As we will see, the reference to intercultural education had practically disappeared from the narratives used by the renewal centres we worked with and which they used to define their educational projects. Likewise, as soon as we proceeded to look for more information in the specialised literature, we also observed that the chronologies established by the researchers of pedagogical renewal ignored the period in which in Spain (at least in some significant areas such as Catalonia, Euskadi, Andalusia or Madrid) there was a surge of experiences, meetings, debates and promotion of projects and proposals for intercultural education (a process that developed throughout the 1990s).

Furthermore, in the periodisation of pedagogical renewal that some authors have ventured to establish (Pericacho, 2015, 2016; Carbonell, 2016; Besalú, 2019; Feu & Torrent, 2020; Martínez-Bonafé, 2021; Feu, Besalú & Palaudàrias, 2021; among others), the identification of three major stages of the rise of pedagogical renewal has been imposed. A first stage covers the period from the beginning of the 20th century until the outbreak of the Civil War; a second stage from the mid or late 1960s to the 1980s; and a third stage we are currently experiencing, which began around 2009, when several clearly innovative/renewalive educational proposals were launched in Catalonia). Besalú (2019: pages 5-8) points to the emergence of the Escola Nova 21, Xarxa d’Educació Lliure and Horitzó 2020 projects as indicators of the new emergence of pedagogical renewal in Catalonia. These proposals are of a very diverse nature, and each of them involves a large number of educational centres. In parallel, other initiatives for renewal are being implemented in Catalonia.

As we can see, these stages overlook the 1990s, the moment of effervescence of intercultural education in our country. It may well be considered that such effervescence was relative in a context in which pedagogical renewal was in decline. This decline is perfectly described by Sáenz del Castillo (1999), who explains how there is a reduction in the activities of the Movements for Pedagogical Renewal (MRP by its Spanish acronym), with some movements disappearing or diminishing and how the participation of teachers in summer schools decreases. However, Sáenz makes no reference whatsoever to everything that has been generated around the arrival of students of immigrant origin, nor to the development of intercultural education. As we shall see, this absence is widespread among many of the authors who contribute to the historiography of this period (the “decadent” 1990s as opposed to the heyday of the 1970s and 1980s). Therefore, the next question we asked ourselves was whether intercultural education (beyond the moment when it gained momentum in Spain) is recognised as a form or practice of pedagogical renewal and in what way it has been incorporated into the discourses and experiences of renewal.

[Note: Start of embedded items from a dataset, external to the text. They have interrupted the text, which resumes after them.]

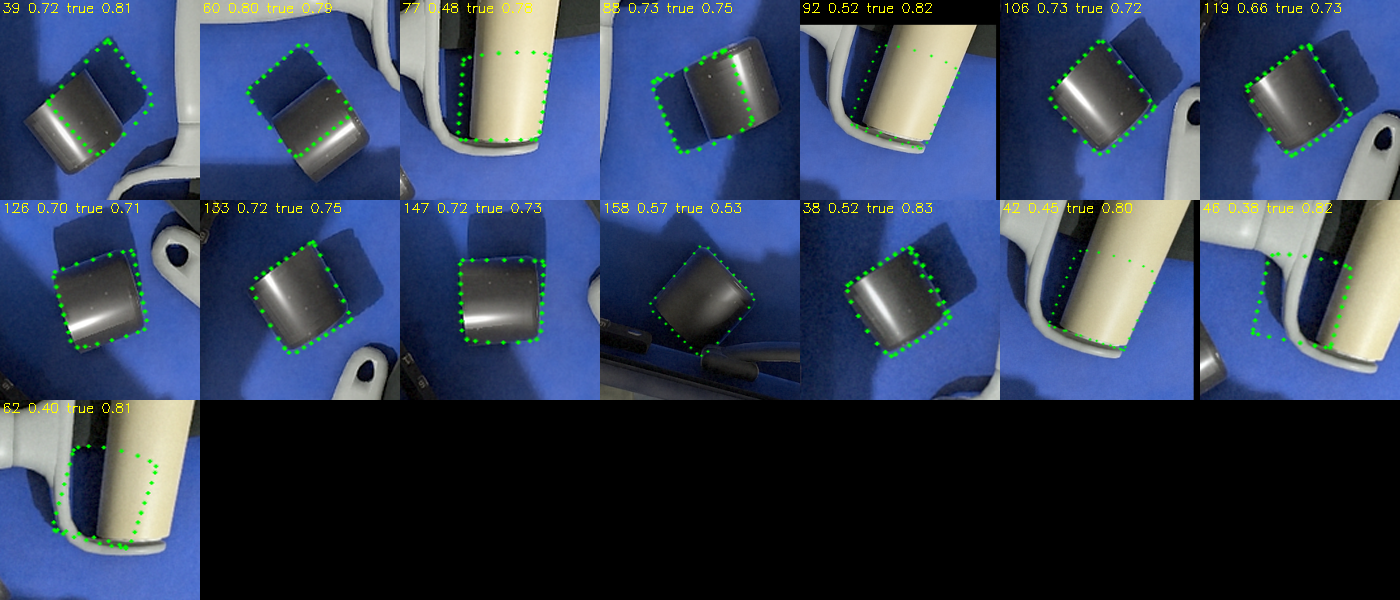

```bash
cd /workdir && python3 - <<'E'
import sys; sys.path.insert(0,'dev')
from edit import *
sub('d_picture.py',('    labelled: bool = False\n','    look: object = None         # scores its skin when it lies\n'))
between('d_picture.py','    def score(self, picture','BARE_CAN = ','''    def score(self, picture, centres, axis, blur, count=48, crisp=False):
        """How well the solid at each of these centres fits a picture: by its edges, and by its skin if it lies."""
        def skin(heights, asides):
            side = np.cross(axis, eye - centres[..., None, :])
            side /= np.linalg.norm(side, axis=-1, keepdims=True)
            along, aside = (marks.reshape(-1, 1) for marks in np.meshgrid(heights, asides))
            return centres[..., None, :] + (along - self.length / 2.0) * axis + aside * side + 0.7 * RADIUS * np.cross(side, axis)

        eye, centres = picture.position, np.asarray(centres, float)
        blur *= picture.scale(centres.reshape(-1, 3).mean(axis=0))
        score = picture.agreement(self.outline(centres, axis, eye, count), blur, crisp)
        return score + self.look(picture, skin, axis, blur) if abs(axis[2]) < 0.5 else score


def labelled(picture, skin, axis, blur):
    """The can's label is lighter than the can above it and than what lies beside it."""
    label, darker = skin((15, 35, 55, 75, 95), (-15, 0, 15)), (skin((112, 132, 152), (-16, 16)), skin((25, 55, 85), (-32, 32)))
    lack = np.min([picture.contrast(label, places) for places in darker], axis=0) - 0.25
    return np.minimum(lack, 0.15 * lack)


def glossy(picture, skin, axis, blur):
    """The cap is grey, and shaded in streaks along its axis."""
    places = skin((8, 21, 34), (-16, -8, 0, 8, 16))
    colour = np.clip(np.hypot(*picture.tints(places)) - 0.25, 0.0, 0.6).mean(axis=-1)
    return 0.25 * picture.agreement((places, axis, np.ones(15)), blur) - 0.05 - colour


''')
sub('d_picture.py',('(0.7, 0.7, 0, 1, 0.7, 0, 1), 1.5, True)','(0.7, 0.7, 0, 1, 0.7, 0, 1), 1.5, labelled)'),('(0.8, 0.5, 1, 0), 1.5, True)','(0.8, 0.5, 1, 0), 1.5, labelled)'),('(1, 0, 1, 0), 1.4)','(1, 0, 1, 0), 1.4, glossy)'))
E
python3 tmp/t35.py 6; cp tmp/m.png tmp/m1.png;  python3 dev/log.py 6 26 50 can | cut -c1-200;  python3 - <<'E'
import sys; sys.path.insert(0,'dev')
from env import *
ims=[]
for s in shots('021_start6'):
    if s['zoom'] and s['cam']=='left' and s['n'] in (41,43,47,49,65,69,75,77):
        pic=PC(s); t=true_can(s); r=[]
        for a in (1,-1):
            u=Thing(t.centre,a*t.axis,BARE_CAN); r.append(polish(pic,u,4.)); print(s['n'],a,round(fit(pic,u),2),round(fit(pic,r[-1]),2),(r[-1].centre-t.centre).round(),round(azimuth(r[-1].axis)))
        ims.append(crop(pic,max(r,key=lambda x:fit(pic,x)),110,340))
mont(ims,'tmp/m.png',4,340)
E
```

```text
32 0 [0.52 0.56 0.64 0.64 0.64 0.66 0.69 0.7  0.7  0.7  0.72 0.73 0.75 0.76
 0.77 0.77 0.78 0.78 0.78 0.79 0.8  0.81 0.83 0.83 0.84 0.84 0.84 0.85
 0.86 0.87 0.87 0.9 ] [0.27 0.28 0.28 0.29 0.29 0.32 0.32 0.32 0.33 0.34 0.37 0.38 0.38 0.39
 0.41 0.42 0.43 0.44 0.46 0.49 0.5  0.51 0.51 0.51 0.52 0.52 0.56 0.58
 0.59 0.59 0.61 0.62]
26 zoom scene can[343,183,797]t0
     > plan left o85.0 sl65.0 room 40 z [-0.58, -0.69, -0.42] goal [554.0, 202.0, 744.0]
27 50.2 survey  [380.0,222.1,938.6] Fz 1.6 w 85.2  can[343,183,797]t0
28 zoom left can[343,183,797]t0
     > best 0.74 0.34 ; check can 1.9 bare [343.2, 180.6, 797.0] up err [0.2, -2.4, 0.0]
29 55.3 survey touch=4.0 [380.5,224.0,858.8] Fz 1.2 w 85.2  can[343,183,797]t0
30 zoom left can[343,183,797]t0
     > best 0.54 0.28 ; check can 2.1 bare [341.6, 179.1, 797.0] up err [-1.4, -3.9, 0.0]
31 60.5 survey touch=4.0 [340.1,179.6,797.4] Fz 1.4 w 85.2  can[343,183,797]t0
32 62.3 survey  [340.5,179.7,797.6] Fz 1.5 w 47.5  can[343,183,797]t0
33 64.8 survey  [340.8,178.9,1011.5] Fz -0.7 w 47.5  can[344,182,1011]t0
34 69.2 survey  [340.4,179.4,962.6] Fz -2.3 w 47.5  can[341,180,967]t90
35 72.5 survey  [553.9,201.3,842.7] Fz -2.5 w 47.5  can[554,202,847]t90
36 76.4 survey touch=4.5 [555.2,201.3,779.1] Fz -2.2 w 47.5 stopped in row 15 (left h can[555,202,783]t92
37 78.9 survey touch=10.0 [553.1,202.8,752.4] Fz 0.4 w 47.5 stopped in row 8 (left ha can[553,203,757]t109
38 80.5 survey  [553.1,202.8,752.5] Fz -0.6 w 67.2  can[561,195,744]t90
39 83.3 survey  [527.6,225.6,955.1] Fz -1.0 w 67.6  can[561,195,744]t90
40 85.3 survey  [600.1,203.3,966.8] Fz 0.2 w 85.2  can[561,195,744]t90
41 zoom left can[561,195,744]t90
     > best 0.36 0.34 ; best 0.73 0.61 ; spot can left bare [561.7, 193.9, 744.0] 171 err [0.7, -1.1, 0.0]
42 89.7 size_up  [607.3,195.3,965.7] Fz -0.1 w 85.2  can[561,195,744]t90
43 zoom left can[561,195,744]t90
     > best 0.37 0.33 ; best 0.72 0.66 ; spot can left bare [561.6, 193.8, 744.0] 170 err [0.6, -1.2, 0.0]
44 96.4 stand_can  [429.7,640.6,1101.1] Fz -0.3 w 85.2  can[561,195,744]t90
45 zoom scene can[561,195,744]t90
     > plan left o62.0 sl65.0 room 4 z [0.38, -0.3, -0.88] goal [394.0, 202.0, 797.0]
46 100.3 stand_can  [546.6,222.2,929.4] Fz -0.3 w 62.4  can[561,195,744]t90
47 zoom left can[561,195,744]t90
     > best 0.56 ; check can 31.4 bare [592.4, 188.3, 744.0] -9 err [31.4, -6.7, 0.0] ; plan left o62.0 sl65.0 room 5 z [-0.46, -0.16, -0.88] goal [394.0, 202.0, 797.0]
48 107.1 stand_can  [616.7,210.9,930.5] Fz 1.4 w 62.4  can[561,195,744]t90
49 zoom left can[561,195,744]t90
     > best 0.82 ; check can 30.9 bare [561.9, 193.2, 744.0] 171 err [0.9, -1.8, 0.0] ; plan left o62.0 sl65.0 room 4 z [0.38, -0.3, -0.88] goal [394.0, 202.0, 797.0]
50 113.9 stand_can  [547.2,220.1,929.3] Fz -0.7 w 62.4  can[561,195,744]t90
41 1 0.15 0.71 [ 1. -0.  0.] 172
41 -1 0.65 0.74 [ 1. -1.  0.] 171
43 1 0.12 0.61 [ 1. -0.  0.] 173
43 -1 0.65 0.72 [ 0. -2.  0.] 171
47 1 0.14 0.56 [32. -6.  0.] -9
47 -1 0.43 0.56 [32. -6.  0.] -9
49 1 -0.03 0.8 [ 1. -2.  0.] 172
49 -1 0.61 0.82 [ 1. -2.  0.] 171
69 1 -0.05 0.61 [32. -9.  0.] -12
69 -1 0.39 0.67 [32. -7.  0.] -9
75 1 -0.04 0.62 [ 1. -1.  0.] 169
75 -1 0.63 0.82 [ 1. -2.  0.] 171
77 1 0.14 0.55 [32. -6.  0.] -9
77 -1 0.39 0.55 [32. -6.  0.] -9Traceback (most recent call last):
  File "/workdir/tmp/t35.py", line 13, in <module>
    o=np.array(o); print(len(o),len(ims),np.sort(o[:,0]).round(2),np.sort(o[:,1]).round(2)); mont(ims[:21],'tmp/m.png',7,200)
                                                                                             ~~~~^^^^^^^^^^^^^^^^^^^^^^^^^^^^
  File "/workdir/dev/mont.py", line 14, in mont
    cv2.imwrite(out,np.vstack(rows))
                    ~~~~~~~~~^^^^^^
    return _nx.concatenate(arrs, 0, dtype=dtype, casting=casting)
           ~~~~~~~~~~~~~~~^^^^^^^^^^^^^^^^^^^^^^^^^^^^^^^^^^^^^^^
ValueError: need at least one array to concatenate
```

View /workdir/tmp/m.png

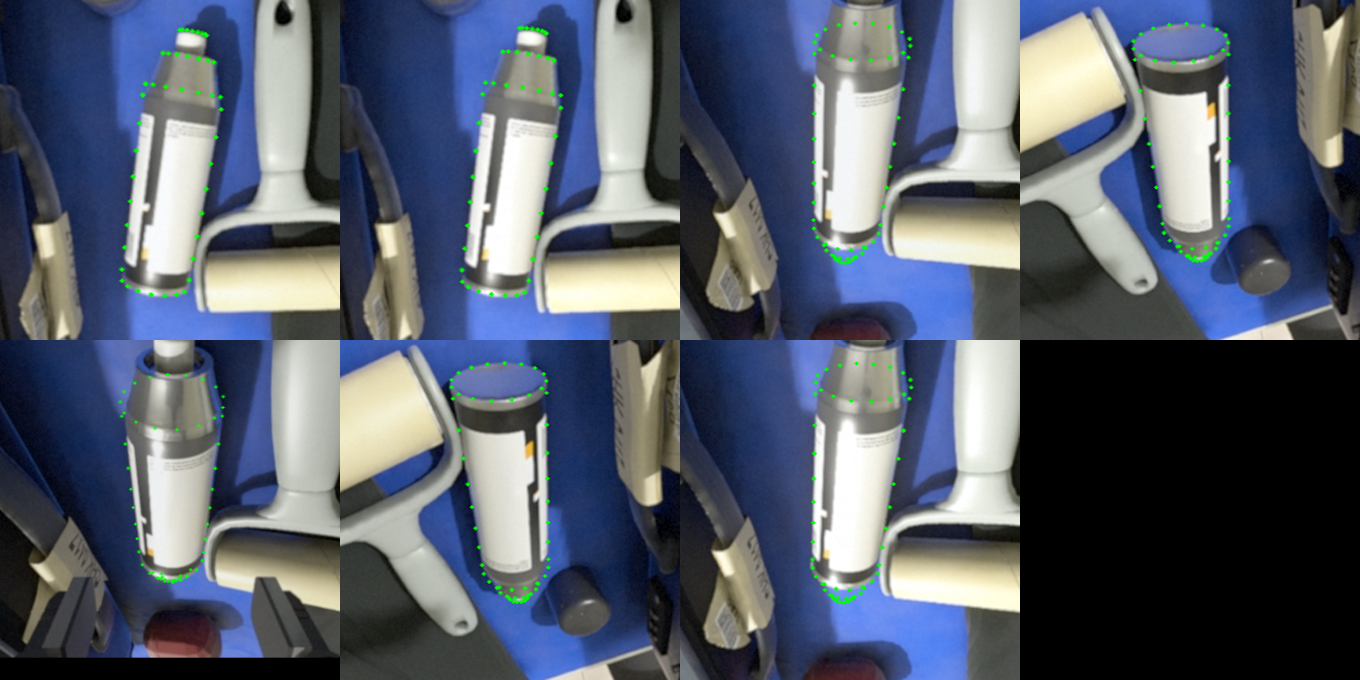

For this reason, in the following pages we will first analyse the question of the development of intercultural education in Spain, the period during which the subject gained momentum and how it attracted the interest of both institutions and academia and of education professionals and the communities they serve. Subsequently, we will assess to what extent the characteristics it exhibited correspond to those attributed to the pedagogical renewal movements. Based on this analysis, we will then explore whether or not it makes sense to reinterpret this period and recognise it as a time of heightened renewal. We will examine the experiences developed in many schools, the training processes in which teachers were involved and the convening organisation of so many meetings dedicated to the exchange of experiences and debate on intercultural education as another of the “moments” of pedagogical renewal in Spain.

2. Methodology

The current discourses surrounding interculturality and pedagogical renewal analysed in this article stem from qualitative research carried out in seven early childhood and primary schools, which are identified as innovative and exhibit characteristics that most researchers attribute to schools aligned with pedagogical renewal. These schools are located in the Autonomous Communities of Andalusia, Madrid, Valencia and Catalonia. They are very diverse in their morphology and the context in which they are located, but share a commitment to pedagogical renewal.

In Andalusia, a publicly owned school located in a neighbourhood of Seville with a population of about 15,000 inhabitants was studied. In Madrid, a small private school located in a municipality of about 2,000 inhabitants located 50 km from the centre of Madrid was studied. In Valencia, research was conducted on a public school located in a coastal town in the province of Castellón, with a population of just over 10,000 inhabitants. In Catalonia, the remaining four schools were studied. Two of them are small schools, one public and one private, located in small rural towns in the province of Girona with less than 200 inhabitants. The third is a public school in the city of Figueres, with 47,000 inhabitants. Finally, a public school in Barcelona was studied. It was located in a district of the city with around 150,000 inhabitants.

In all schools, a semi-structured interview was conducted with the administration team and three focus groups: one with teachers, one with students and one with families. All interviews and focus group discussions took place in the schools themselves and lasted between 90 and 120 minutes approximately. The interviews were recorded and transcribed, and subsequently coded for analysis using the ATLAS.ti analysis programme. A total of 70 informants participated in the interviews and focus group discussions, which took place between March 2022 and April 2023.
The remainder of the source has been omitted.